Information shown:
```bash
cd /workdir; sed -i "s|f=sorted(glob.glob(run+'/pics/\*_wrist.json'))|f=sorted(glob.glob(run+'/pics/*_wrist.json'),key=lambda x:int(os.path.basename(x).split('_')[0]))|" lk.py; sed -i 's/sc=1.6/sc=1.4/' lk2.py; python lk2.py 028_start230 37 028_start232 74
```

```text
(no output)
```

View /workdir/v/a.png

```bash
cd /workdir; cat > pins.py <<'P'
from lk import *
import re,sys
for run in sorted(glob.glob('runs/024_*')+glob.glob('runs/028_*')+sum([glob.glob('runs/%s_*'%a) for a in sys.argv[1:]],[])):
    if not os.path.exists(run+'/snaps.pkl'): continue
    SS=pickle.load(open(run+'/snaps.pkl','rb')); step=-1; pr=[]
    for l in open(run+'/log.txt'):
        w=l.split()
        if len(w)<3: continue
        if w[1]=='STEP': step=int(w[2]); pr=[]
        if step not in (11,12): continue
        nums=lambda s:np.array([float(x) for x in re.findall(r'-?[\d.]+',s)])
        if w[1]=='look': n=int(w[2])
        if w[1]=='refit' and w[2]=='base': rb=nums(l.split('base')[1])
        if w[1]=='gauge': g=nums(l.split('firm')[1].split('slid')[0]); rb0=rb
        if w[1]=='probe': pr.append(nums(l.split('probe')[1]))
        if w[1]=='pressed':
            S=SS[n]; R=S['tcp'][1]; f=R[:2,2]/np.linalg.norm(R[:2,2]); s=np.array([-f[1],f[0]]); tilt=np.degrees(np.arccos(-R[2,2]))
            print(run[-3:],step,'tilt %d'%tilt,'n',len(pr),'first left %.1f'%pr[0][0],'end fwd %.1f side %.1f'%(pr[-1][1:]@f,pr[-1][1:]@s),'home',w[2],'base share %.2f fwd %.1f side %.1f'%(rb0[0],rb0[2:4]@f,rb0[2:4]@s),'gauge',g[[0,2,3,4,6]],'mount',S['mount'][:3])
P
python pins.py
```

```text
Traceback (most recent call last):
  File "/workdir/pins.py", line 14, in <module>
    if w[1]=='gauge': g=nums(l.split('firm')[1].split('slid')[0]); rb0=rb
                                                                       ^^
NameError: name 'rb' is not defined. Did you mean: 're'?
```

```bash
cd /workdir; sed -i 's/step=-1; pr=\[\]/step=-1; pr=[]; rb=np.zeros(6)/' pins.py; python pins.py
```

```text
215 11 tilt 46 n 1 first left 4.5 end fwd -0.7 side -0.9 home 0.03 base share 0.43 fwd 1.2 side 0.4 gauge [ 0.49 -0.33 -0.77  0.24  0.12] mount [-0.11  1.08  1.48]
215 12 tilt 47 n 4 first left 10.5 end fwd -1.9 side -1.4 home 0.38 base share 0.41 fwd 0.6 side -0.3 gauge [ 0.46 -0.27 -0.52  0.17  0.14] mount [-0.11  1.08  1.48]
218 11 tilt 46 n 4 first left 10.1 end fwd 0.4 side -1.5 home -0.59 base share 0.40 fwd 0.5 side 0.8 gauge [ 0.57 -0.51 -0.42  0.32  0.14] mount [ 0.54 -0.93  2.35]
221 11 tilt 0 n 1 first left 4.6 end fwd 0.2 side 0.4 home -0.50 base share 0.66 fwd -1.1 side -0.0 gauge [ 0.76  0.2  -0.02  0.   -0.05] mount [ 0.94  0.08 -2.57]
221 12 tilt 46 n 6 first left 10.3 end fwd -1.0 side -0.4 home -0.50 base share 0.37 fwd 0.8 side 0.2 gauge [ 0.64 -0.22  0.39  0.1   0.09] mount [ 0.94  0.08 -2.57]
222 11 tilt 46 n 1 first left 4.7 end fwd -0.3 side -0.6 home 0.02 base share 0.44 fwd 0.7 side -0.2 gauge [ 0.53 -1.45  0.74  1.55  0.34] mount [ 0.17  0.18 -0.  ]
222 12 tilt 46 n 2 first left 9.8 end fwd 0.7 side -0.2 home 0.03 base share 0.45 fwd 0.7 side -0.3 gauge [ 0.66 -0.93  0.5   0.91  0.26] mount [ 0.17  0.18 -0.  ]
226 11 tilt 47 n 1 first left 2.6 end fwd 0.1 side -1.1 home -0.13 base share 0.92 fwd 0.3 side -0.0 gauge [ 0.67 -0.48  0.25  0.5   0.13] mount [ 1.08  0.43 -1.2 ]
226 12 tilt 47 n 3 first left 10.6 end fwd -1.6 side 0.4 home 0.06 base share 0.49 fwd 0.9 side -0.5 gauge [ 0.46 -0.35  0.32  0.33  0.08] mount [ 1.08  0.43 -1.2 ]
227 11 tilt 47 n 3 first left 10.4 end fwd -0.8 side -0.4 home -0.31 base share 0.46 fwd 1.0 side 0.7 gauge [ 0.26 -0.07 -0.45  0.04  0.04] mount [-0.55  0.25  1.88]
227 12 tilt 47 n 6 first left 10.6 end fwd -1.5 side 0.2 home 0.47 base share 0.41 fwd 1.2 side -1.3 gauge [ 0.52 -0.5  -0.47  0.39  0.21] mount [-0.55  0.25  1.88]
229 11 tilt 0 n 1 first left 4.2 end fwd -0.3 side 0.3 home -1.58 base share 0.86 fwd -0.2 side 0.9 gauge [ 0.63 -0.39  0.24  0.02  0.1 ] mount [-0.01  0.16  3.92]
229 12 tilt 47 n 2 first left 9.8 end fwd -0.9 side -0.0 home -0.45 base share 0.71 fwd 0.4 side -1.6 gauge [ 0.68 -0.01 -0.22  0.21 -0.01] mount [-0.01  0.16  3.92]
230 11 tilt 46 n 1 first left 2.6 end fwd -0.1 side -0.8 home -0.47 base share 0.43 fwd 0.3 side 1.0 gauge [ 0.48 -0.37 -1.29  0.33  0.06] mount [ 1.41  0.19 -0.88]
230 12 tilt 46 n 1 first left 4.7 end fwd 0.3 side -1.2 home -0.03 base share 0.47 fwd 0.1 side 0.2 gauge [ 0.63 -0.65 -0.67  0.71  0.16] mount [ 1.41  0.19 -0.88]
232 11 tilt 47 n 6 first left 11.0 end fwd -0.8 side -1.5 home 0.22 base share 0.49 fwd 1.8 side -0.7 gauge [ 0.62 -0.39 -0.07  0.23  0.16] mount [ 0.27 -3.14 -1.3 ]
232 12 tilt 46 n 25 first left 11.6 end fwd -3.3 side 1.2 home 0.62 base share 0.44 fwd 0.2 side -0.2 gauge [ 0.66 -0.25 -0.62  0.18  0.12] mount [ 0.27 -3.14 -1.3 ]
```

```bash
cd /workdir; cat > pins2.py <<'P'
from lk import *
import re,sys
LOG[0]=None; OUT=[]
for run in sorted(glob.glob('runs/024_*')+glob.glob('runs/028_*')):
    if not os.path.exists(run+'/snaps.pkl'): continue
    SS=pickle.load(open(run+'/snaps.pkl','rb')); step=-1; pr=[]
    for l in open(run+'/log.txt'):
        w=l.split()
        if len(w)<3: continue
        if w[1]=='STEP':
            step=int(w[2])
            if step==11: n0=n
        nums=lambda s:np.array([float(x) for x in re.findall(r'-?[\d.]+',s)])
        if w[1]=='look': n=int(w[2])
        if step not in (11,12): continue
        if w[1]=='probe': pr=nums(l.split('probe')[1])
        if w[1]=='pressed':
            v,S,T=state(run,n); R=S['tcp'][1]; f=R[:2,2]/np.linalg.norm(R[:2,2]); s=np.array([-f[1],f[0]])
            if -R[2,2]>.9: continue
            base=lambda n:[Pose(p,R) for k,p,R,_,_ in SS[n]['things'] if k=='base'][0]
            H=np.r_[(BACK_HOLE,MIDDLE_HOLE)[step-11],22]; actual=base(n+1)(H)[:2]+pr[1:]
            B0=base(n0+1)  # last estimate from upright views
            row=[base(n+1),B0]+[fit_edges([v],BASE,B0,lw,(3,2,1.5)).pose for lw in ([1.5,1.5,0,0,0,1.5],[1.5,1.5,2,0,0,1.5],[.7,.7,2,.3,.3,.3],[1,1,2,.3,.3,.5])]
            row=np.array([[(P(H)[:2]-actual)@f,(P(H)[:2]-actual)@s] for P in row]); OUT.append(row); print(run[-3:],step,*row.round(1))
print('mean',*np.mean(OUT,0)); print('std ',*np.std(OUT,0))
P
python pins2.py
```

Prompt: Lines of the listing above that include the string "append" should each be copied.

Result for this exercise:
        if w[1]=='probe': pr.append(nums(l.split('probe')[1]))
            row=np.array([[(P(H)[:2]-actual)@f,(P(H)[:2]-actual)@s] for P in row]); OUT.append(row); print(run[-3:],step,*row.round(1))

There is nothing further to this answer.